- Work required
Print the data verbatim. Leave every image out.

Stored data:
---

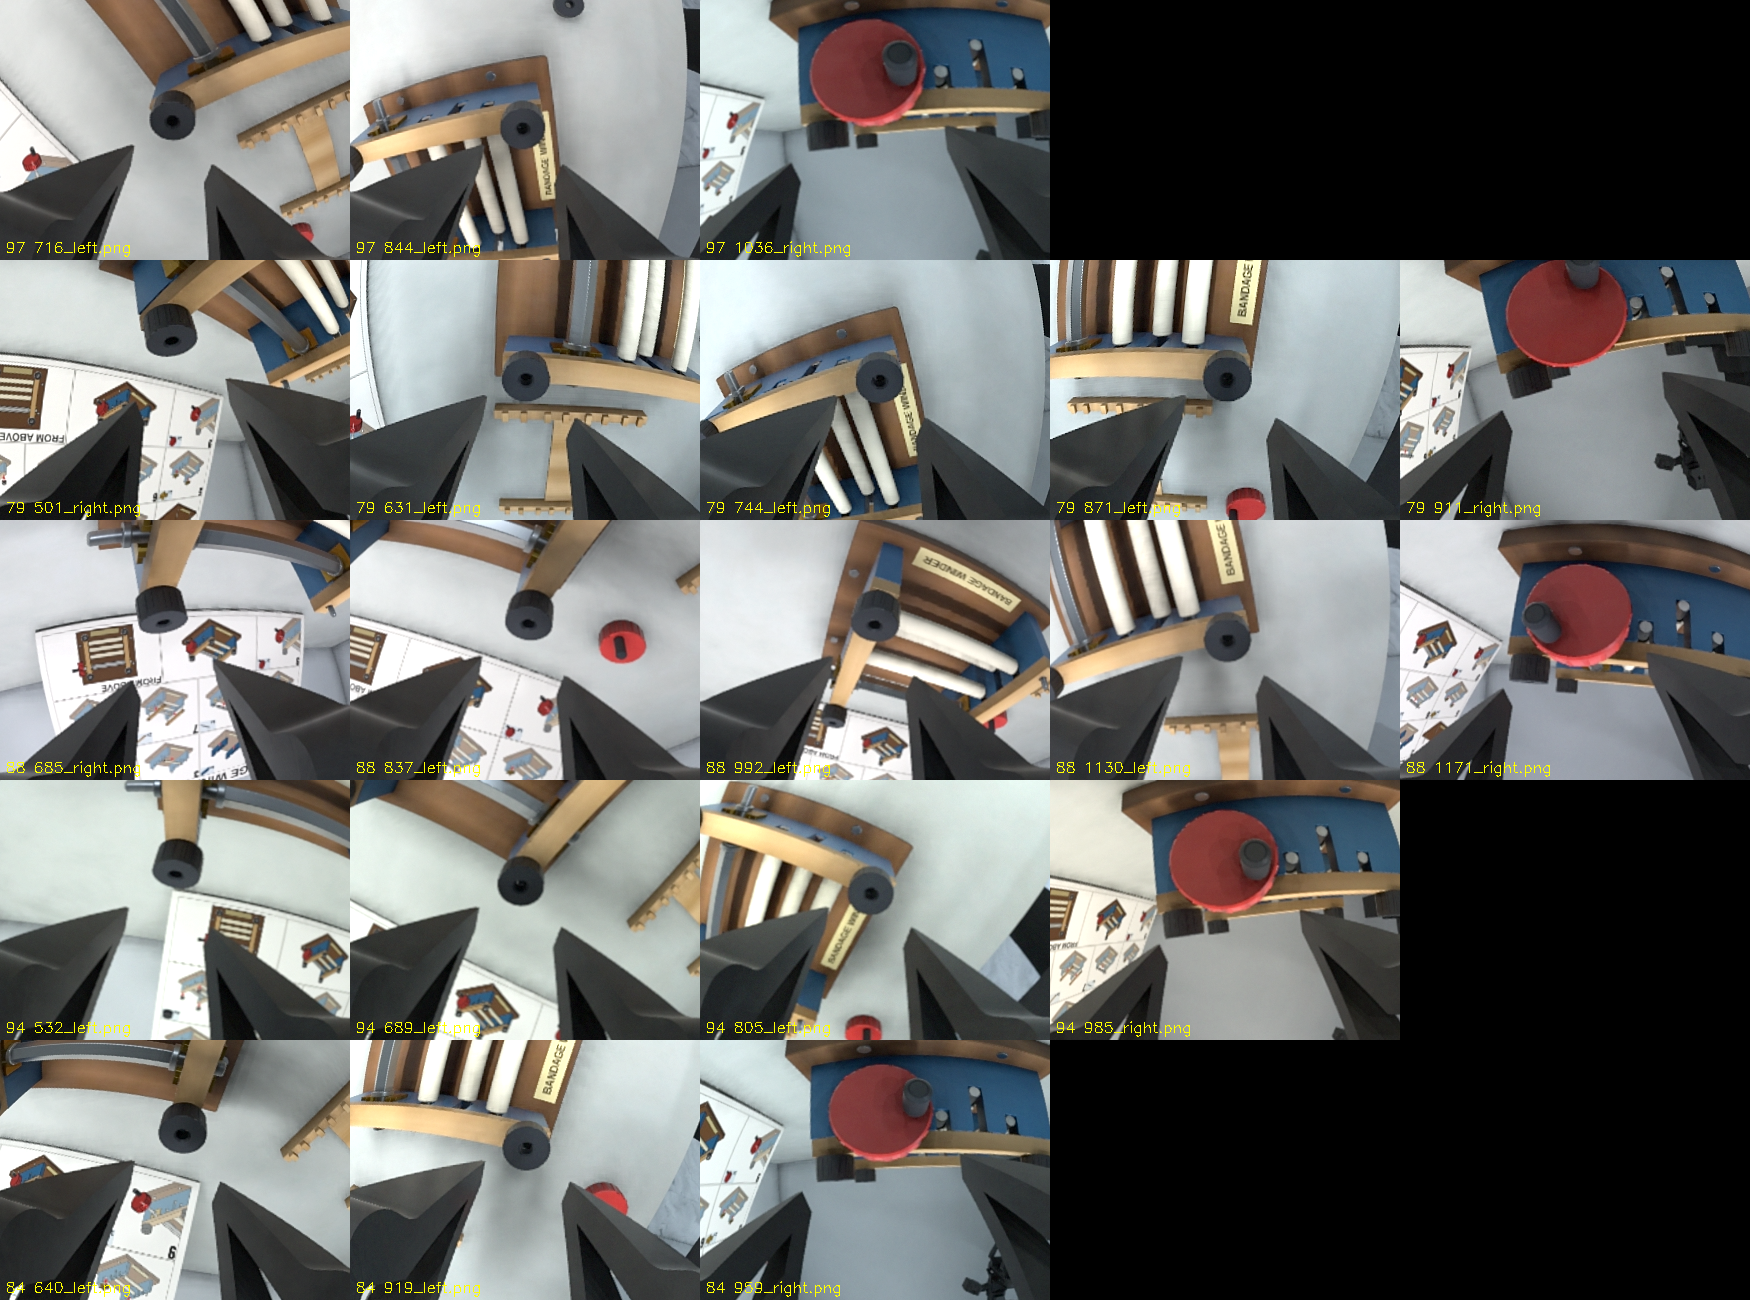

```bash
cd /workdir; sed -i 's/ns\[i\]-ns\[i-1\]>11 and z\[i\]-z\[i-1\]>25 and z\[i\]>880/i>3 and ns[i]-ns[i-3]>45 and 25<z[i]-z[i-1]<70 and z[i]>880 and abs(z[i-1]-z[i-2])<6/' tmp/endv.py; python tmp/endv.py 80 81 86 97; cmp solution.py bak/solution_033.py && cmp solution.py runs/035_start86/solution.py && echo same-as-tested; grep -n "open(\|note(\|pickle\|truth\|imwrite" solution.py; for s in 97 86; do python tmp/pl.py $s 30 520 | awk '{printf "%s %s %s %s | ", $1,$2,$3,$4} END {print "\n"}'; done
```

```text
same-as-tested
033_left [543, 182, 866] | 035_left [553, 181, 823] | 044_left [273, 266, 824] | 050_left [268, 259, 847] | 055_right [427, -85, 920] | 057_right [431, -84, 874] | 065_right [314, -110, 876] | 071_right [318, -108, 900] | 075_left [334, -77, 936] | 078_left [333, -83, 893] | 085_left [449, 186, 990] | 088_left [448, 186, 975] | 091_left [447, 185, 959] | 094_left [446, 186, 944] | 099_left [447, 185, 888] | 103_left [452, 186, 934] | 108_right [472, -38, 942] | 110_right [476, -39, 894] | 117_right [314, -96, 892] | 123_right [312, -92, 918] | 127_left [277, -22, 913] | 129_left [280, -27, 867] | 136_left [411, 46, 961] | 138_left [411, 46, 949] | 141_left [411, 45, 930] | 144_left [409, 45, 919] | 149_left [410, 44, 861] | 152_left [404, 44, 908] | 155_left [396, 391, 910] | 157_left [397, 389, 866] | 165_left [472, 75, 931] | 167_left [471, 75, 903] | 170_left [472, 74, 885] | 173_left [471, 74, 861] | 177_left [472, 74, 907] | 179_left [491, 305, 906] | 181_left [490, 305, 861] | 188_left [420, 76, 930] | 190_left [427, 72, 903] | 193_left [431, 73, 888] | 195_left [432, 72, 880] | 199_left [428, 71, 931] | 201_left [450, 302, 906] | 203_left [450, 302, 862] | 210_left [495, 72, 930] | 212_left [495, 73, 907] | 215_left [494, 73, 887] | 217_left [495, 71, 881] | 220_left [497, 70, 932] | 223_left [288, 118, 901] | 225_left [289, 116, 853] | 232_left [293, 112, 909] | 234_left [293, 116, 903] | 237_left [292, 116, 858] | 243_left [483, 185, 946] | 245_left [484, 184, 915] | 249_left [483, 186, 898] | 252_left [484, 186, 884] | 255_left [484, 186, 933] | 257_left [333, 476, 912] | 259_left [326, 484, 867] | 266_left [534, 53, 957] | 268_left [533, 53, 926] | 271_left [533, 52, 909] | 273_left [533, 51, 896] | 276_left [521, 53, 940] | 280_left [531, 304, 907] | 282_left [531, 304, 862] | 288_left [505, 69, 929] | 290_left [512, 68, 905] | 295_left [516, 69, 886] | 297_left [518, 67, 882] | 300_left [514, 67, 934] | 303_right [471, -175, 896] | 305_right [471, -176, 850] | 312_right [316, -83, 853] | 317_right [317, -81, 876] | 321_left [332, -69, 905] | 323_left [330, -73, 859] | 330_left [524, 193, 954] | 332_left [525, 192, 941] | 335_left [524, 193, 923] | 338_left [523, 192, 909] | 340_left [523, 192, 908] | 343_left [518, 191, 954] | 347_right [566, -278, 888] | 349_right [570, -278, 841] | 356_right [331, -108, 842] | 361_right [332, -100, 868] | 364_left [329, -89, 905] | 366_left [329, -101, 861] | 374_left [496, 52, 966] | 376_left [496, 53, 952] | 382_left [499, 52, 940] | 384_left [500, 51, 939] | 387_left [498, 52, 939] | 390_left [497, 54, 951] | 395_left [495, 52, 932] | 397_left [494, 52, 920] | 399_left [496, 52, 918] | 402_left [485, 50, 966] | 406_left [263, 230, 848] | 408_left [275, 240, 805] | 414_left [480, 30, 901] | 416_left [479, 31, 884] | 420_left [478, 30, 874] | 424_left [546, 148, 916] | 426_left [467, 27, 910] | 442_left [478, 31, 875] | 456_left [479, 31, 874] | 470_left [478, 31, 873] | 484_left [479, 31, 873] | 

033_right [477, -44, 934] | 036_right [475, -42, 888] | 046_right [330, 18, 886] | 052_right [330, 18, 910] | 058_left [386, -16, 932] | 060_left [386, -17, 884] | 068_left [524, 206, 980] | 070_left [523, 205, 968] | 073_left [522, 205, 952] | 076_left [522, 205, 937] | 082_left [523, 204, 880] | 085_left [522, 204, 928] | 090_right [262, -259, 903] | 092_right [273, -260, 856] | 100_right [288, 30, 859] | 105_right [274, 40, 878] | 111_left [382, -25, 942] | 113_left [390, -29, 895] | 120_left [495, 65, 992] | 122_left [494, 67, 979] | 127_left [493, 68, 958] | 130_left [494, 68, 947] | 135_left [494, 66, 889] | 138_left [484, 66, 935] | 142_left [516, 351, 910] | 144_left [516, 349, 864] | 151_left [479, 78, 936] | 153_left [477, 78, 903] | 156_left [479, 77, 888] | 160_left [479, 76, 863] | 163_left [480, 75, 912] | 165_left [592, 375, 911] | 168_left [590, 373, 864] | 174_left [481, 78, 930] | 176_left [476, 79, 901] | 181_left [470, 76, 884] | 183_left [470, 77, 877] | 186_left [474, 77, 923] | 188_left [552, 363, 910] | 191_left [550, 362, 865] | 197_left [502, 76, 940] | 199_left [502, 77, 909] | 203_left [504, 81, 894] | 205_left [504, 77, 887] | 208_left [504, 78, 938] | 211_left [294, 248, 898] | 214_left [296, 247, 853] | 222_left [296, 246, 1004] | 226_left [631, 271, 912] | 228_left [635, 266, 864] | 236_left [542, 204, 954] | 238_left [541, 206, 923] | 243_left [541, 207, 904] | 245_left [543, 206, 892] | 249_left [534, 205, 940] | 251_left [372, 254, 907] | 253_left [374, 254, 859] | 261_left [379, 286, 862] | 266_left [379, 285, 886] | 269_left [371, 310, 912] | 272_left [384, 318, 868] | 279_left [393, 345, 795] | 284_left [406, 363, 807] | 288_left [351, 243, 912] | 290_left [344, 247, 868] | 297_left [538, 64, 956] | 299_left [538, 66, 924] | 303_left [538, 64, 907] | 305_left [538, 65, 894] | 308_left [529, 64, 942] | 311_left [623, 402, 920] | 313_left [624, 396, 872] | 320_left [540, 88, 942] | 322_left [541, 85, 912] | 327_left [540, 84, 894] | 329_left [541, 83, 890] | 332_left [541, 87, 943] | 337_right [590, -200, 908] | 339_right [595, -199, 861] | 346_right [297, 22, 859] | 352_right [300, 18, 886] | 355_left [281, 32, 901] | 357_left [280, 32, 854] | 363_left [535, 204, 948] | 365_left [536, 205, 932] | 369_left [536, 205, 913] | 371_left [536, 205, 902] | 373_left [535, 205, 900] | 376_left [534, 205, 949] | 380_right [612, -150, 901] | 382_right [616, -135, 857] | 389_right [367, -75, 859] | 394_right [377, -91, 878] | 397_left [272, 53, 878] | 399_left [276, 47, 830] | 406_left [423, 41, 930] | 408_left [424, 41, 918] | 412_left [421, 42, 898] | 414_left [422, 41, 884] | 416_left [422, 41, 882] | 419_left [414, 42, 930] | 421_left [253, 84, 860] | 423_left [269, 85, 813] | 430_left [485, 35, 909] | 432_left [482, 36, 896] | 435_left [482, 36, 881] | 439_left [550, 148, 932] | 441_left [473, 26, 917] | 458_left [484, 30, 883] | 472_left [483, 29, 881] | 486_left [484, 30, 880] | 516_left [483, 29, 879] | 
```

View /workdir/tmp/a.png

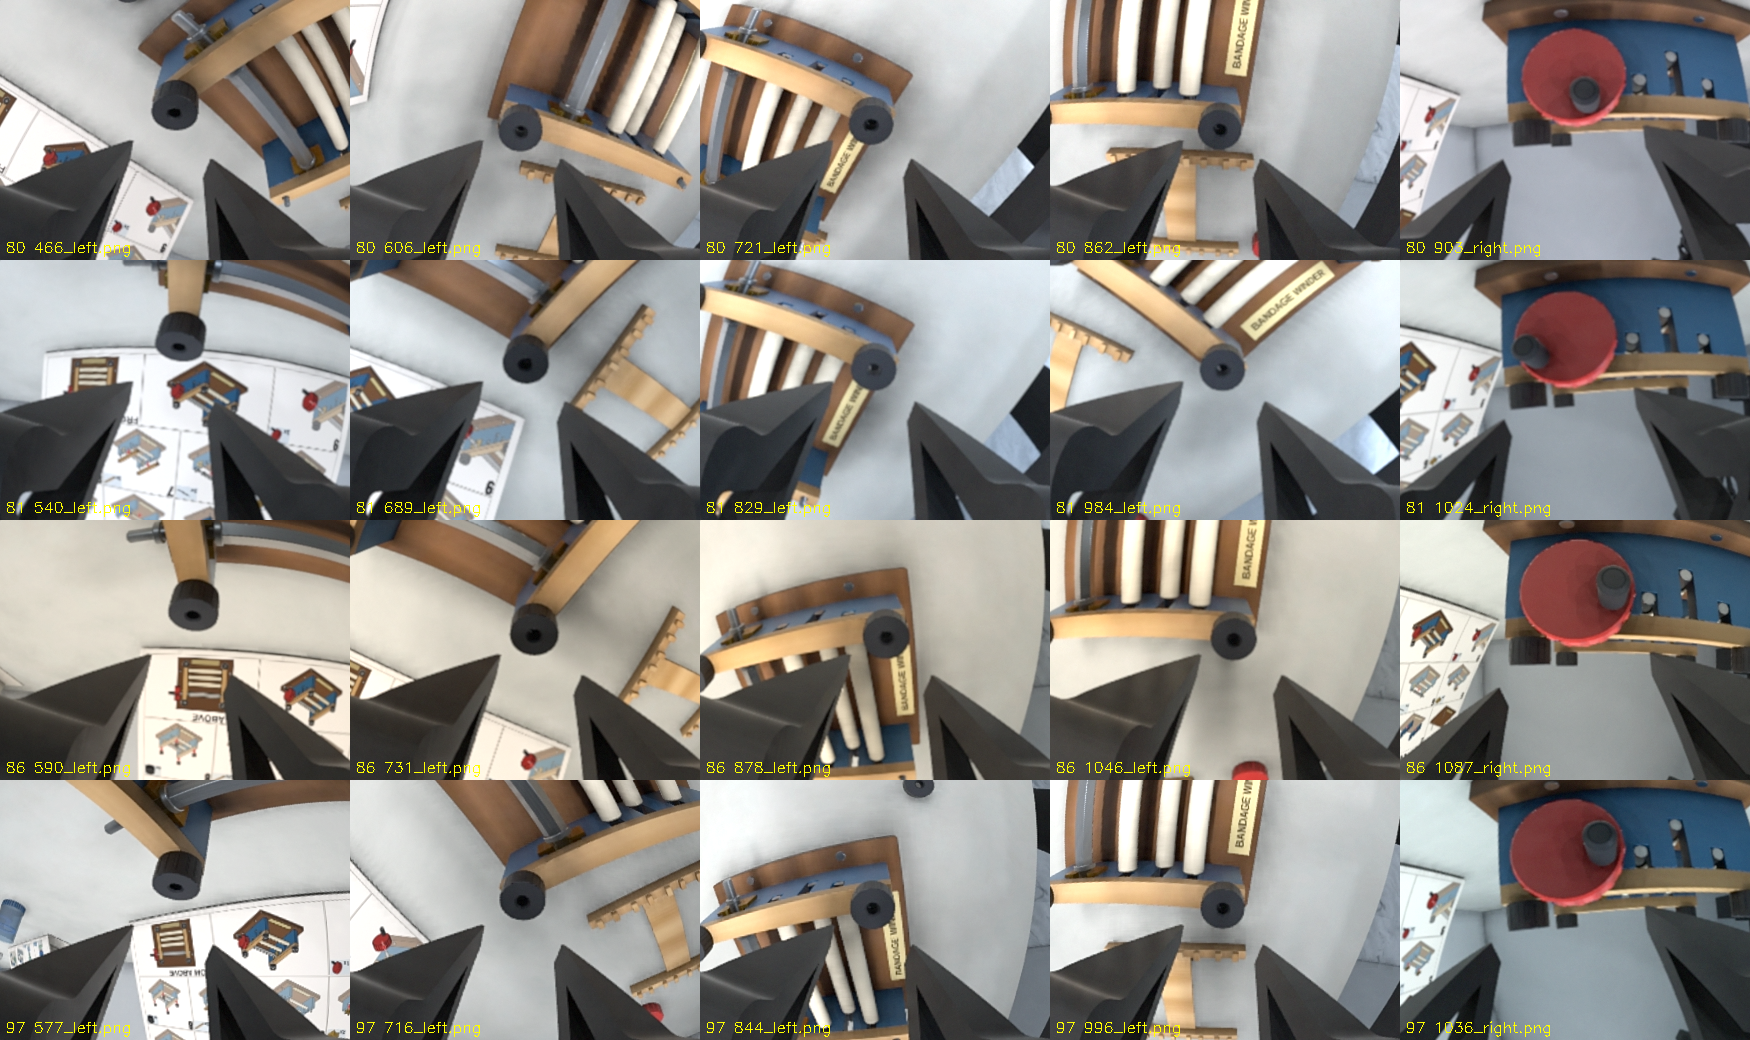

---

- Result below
```bash
cd /workdir; sed -i 's/ns\[i\]-ns\[i-1\]>11 and z\[i\]-z\[i-1\]>25 and z\[i\]>880/i>3 and ns[i]-ns[i-3]>45 and 25<z[i]-z[i-1]<70 and z[i]>880 and abs(z[i-1]-z[i-2])<6/' tmp/endv.py; python tmp/endv.py 80 81 86 97; cmp solution.py bak/solution_033.py && cmp solution.py runs/035_start86/solution.py && echo same-as-tested; grep -n "open(\|note(\|pickle\|truth\|imwrite" solution.py; for s in 97 86; do python tmp/pl.py $s 30 520 | awk '{printf "%s %s %s %s | ", $1,$2,$3,$4} END {print "\n"}'; done
```

```text
same-as-tested
033_left [543, 182, 866] | 035_left [553, 181, 823] | 044_left [273, 266, 824] | 050_left [268, 259, 847] | 055_right [427, -85, 920] | 057_right [431, -84, 874] | 065_right [314, -110, 876] | 071_right [318, -108, 900] | 075_left [334, -77, 936] | 078_left [333, -83, 893] | 085_left [449, 186, 990] | 088_left [448, 186, 975] | 091_left [447, 185, 959] | 094_left [446, 186, 944] | 099_left [447, 185, 888] | 103_left [452, 186, 934] | 108_right [472, -38, 942] | 110_right [476, -39, 894] | 117_right [314, -96, 892] | 123_right [312, -92, 918] | 127_left [277, -22, 913] | 129_left [280, -27, 867] | 136_left [411, 46, 961] | 138_left [411, 46, 949] | 141_left [411, 45, 930] | 144_left [409, 45, 919] | 149_left [410, 44, 861] | 152_left [404, 44, 908] | 155_left [396, 391, 910] | 157_left [397, 389, 866] | 165_left [472, 75, 931] | 167_left [471, 75, 903] | 170_left [472, 74, 885] | 173_left [471, 74, 861] | 177_left [472, 74, 907] | 179_left [491, 305, 906] | 181_left [490, 305, 861] | 188_left [420, 76, 930] | 190_left [427, 72, 903] | 193_left [431, 73, 888] | 195_left [432, 72, 880] | 199_left [428, 71, 931] | 201_left [450, 302, 906] | 203_left [450, 302, 862] | 210_left [495, 72, 930] | 212_left [495, 73, 907] | 215_left [494, 73, 887] | 217_left [495, 71, 881] | 220_left [497, 70, 932] | 223_left [288, 118, 901] | 225_left [289, 116, 853] | 232_left [293, 112, 909] | 234_left [293, 116, 903] | 237_left [292, 116, 858] | 243_left [483, 185, 946] | 245_left [484, 184, 915] | 249_left [483, 186, 898] | 252_left [484, 186, 884] | 255_left [484, 186, 933] | 257_left [333, 476, 912] | 259_left [326, 484, 867] | 266_left [534, 53, 957] | 268_left [533, 53, 926] | 271_left [533, 52, 909] | 273_left [533, 51, 896] | 276_left [521, 53, 940] | 280_left [531, 304, 907] | 282_left [531, 304, 862] | 288_left [505, 69, 929] | 290_left [512, 68, 905] | 295_left [516, 69, 886] | 297_left [518, 67, 882] | 300_left [514, 67, 934] | 303_right [471, -175, 896] | 305_right [471, -176, 850] | 312_right [316, -83, 853] | 317_right [317, -81, 876] | 321_left [332, -69, 905] | 323_left [330, -73, 859] | 330_left [524, 193, 954] | 332_left [525, 192, 941] | 335_left [524, 193, 923] | 338_left [523, 192, 909] | 340_left [523, 192, 908] | 343_left [518, 191, 954] | 347_right [566, -278, 888] | 349_right [570, -278, 841] | 356_right [331, -108, 842] | 361_right [332, -100, 868] | 364_left [329, -89, 905] | 366_left [329, -101, 861] | 374_left [496, 52, 966] | 376_left [496, 53, 952] | 382_left [499, 52, 940] | 384_left [500, 51, 939] | 387_left [498, 52, 939] | 390_left [497, 54, 951] | 395_left [495, 52, 932] | 397_left [494, 52, 920] | 399_left [496, 52, 918] | 402_left [485, 50, 966] | 406_left [263, 230, 848] | 408_left [275, 240, 805] | 414_left [480, 30, 901] | 416_left [479, 31, 884] | 420_left [478, 30, 874] | 424_left [546, 148, 916] | 426_left [467, 27, 910] | 442_left [478, 31, 875] | 456_left [479, 31, 874] | 470_left [478, 31, 873] | 484_left [479, 31, 873] | 

033_right [477, -44, 934] | 036_right [475, -42, 888] | 046_right [330, 18, 886] | 052_right [330, 18, 910] | 058_left [386, -16, 932] | 060_left [386, -17, 884] | 068_left [524, 206, 980] | 070_left [523, 205, 968] | 073_left [522, 205, 952] | 076_left [522, 205, 937] | 082_left [523, 204, 880] | 085_left [522, 204, 928] | 090_right [262, -259, 903] | 092_right [273, -260, 856] | 100_right [288, 30, 859] | 105_right [274, 40, 878] | 111_left [382, -25, 942] | 113_left [390, -29, 895] | 120_left [495, 65, 992] | 122_left [494, 67, 979] | 127_left [493, 68, 958] | 130_left [494, 68, 947] | 135_left [494, 66, 889] | 138_left [484, 66, 935] | 142_left [516, 351, 910] | 144_left [516, 349, 864] | 151_left [479, 78, 936] | 153_left [477, 78, 903] | 156_left [479, 77, 888] | 160_left [479, 76, 863] | 163_left [480, 75, 912] | 165_left [592, 375, 911] | 168_left [590, 373, 864] | 174_left [481, 78, 930] | 176_left [476, 79, 901] | 181_left [470, 76, 884] | 183_left [470, 77, 877] | 186_left [474, 77, 923] | 188_left [552, 363, 910] | 191_left [550, 362, 865] | 197_left [502, 76, 940] | 199_left [502, 77, 909] | 203_left [504, 81, 894] | 205_left [504, 77, 887] | 208_left [504, 78, 938] | 211_left [294, 248, 898] | 214_left [296, 247, 853] | 222_left [296, 246, 1004] | 226_left [631, 271, 912] | 228_left [635, 266, 864] | 236_left [542, 204, 954] | 238_left [541, 206, 923] | 243_left [541, 207, 904] | 245_left [543, 206, 892] | 249_left [534, 205, 940] | 251_left [372, 254, 907] | 253_left [374, 254, 859] | 261_left [379, 286, 862] | 266_left [379, 285, 886] | 269_left [371, 310, 912] | 272_left [384, 318, 868] | 279_left [393, 345, 795] | 284_left [406, 363, 807] | 288_left [351, 243, 912] | 290_left [344, 247, 868] | 297_left [538, 64, 956] | 299_left [538, 66, 924] | 303_left [538, 64, 907] | 305_left [538, 65, 894] | 308_left [529, 64, 942] | 311_left [623, 402, 920] | 313_left [624, 396, 872] | 320_left [540, 88, 942] | 322_left [541, 85, 912] | 327_left [540, 84, 894] | 329_left [541, 83, 890] | 332_left [541, 87, 943] | 337_right [590, -200, 908] | 339_right [595, -199, 861] | 346_right [297, 22, 859] | 352_right [300, 18, 886] | 355_left [281, 32, 901] | 357_left [280, 32, 854] | 363_left [535, 204, 948] | 365_left [536, 205, 932] | 369_left [536, 205, 913] | 371_left [536, 205, 902] | 373_left [535, 205, 900] | 376_left [534, 205, 949] | 380_right [612, -150, 901] | 382_right [616, -135, 857] | 389_right [367, -75, 859] | 394_right [377, -91, 878] | 397_left [272, 53, 878] | 399_left [276, 47, 830] | 406_left [423, 41, 930] | 408_left [424, 41, 918] | 412_left [421, 42, 898] | 414_left [422, 41, 884] | 416_left [422, 41, 882] | 419_left [414, 42, 930] | 421_left [253, 84, 860] | 423_left [269, 85, 813] | 430_left [485, 35, 909] | 432_left [482, 36, 896] | 435_left [482, 36, 881] | 439_left [550, 148, 932] | 441_left [473, 26, 917] | 458_left [484, 30, 883] | 472_left [483, 29, 881] | 486_left [484, 30, 880] | 516_left [483, 29, 879] | 
```

View /workdir/tmp/a.png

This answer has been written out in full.